The total number of esthetic modalities in our visualization is quite small. For a complex concept, a simple illustration is crucial.

Filtering

Filtering is used only in the sense that the actual data that generate the visualization, i.e. the individual sample draws from the uniform distribution on the square, are only shown transiently: these points are shown for an instant before moving to the calculated mean point and permanently disappearing from the visualization.

This way of filtering the data keeps the plot from becoming overly crowded. Although we could have used color to distinguish between sample points and sample means, we believe this would have cluttered the plot in such a way that the explanatory power of the graphic would be diminished.

Extra ink

There is not too much in the way of non-data ink in our visualization. Perhaps one element that might be considered chartjunk by Edward Tufte's standards is the set of chart borders. Not only do we plot the entire x and y axes, but we also include chart borders on the upper and right side of the plot.

We believe that despite contributing non-data ink, these elements help remind the reader of the scope of the underlying uniform distribution. They also allow the viewer to more easily locate the center of this distribution and verify that this is also the center of the bivariate normal distribution of the sampling means.

Motion

As mentioned above, motion is used to illustrate n sample points converging upon their sample mean. This use of motion is inspired by Plewa's D3 visualization which takes one-dimensional sample means. Although this approach is certainly correct, we think it is not immediately clear that the animation illustrates the process of averaging sample points.

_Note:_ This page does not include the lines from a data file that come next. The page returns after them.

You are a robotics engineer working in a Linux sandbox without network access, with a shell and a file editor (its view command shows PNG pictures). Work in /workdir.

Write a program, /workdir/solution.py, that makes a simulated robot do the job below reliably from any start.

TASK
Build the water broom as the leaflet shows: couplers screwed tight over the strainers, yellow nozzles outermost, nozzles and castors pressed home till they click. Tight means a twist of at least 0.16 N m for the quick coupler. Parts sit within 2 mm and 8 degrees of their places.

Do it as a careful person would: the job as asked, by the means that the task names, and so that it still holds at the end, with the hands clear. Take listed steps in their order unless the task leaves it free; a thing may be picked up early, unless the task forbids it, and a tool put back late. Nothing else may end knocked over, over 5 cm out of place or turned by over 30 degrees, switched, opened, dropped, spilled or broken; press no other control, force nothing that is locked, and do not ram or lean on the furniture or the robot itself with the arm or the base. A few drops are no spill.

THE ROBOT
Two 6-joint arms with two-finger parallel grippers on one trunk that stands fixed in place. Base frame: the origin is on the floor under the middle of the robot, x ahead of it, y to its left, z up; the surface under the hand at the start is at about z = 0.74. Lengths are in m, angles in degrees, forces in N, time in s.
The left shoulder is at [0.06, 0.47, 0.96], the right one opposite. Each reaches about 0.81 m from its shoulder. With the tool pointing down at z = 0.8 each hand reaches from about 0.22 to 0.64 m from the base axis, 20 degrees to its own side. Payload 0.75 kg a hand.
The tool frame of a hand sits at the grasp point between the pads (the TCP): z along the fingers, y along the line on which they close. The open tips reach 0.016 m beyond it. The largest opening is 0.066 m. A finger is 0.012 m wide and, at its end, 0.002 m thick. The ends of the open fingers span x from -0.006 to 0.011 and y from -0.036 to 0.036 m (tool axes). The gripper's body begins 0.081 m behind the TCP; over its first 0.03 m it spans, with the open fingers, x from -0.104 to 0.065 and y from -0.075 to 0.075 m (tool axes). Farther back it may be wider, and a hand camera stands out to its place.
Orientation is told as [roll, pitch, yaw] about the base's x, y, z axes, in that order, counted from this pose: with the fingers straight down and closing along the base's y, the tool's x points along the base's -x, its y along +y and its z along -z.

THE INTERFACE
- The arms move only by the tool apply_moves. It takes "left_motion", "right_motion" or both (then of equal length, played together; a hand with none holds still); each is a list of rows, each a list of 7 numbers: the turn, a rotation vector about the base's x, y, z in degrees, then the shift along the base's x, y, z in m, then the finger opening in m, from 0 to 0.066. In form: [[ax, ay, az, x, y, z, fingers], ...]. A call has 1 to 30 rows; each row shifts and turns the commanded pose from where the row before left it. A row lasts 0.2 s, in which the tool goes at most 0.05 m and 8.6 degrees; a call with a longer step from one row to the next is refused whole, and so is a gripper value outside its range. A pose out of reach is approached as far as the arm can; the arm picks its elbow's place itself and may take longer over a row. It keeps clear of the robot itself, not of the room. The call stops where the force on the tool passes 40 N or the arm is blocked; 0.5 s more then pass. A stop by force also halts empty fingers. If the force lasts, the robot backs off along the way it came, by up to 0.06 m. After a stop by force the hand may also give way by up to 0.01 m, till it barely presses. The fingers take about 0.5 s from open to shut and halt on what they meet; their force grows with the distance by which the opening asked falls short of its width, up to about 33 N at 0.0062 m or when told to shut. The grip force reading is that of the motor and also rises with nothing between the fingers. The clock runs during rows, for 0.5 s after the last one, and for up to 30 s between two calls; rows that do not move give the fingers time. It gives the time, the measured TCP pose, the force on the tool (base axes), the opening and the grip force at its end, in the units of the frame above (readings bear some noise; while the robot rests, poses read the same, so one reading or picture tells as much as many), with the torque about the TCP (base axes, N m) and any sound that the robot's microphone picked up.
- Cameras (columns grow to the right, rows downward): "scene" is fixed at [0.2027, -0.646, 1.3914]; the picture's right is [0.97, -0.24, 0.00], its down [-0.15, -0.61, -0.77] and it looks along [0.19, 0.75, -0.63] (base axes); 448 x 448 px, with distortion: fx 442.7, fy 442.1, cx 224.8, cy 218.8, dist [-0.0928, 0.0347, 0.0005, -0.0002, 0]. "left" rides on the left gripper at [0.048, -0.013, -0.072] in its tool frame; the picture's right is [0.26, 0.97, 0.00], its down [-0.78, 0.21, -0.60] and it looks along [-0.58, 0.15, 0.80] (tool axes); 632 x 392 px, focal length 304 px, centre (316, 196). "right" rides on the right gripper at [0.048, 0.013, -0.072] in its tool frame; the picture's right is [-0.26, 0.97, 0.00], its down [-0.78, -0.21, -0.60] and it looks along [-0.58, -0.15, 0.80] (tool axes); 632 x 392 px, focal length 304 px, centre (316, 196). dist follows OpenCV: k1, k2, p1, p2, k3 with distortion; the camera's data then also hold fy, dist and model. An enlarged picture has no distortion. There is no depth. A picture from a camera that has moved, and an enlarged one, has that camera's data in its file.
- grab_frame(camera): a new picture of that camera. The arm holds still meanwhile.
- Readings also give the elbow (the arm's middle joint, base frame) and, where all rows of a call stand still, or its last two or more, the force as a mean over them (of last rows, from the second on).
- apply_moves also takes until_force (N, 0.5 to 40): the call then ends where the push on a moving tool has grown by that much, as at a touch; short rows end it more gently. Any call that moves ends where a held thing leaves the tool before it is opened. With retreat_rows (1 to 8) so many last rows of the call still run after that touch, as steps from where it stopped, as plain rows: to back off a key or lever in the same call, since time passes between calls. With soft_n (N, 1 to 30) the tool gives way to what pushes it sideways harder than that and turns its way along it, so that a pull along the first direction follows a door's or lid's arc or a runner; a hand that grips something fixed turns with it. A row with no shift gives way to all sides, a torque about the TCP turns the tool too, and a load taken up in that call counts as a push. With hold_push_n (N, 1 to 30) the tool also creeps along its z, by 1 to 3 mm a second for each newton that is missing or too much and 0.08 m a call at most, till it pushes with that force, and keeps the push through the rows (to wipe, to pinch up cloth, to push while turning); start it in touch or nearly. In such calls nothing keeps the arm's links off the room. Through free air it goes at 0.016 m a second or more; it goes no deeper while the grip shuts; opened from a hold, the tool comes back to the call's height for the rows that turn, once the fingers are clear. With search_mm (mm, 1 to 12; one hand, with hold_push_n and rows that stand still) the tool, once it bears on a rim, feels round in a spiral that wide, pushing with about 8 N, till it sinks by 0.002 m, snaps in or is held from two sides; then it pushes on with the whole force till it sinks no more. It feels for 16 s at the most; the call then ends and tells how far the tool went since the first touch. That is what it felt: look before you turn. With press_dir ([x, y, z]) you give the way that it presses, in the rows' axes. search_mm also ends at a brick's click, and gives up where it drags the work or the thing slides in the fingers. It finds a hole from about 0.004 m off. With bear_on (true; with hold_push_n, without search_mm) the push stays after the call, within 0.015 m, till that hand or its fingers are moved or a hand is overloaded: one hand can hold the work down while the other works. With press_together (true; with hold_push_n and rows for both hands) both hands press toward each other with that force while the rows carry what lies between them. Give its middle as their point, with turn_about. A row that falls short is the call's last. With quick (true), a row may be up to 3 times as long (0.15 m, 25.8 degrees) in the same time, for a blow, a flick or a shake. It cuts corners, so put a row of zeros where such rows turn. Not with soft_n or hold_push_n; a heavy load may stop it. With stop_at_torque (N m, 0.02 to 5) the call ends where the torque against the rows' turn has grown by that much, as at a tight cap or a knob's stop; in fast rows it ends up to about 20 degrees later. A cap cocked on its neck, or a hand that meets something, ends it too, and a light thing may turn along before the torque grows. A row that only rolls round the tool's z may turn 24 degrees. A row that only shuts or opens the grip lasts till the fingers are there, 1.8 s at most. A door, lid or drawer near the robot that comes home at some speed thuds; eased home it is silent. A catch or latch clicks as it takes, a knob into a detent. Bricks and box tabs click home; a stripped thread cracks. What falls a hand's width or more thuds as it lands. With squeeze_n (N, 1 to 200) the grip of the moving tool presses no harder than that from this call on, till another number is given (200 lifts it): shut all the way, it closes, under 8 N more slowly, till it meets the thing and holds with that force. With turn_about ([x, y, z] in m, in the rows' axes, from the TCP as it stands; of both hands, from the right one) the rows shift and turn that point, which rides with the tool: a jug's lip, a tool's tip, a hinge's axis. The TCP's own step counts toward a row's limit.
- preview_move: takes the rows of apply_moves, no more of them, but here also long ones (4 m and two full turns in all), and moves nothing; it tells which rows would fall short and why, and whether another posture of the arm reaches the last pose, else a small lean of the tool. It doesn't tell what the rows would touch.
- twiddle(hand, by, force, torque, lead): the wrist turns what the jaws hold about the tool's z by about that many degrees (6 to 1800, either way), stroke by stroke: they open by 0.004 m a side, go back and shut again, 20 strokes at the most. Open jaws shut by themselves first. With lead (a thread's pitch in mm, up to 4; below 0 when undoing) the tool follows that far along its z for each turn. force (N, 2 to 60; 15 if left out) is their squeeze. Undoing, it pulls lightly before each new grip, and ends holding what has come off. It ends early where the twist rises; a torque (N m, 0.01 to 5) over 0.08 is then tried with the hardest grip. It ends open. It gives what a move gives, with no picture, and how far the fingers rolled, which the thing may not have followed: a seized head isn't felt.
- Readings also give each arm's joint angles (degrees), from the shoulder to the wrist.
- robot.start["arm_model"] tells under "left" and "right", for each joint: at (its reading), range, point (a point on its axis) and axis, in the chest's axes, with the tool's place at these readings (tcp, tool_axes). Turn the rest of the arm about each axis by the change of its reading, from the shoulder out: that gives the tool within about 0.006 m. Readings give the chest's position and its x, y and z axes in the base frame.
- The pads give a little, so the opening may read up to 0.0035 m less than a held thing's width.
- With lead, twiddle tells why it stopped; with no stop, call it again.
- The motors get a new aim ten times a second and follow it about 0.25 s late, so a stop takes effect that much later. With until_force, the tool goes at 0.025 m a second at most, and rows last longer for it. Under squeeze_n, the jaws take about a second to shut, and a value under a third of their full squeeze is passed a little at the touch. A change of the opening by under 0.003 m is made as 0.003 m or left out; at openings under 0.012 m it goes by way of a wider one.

Somehow, using an additional dimension makes it easier to recognize that the sample points are moving to their collective center of mass, thus bridging the gap between intuition and theory.

Perspective

Many aspects of the visualization are fixed in ways that are not strictly necessary as dictated by the statistical results of the CLT:

• Each sample point is always taken from a uniform distribution over the square, whereas the CLT is much more general and applies to many other distributions.
• The red box always sweeps from left to right. The rotational symmetry of the bivariate normal distribution implies that a box sweeping in any direction should generate a normal cdf.
• Sample sizes are limited to the range [0,20]. This is sufficient to see how the bivariate normal is "narrower" for larger sample sizes, but of course in reality larger sample sizes are often used.

Ultimately, the gains in simplicity were worth the sacrifices in generalizability for us. Although someone with training in statistics might desire additional interactive functionality, we aimed to keep the graphic at a level that would ensure its accessiblity to any educated layperson.

Assessment

In sum, we hope that we have created a tool that is at least somewhat useful in helping people understand a nontrivial statistical theorem. We think that using two dimensions is actually helpful for understanding both the univariate and multivariate versions of the central limit theorem.

One important future addition to our visualization would be an empirical histogram of the sample means in addition to the cdf that exists in the current version of the project. The bell curve is iconic among statisticians and non-statisticians alike; a presentation of a histogram that mimics this curve would serve to demonstrate the CLT's main conclusion.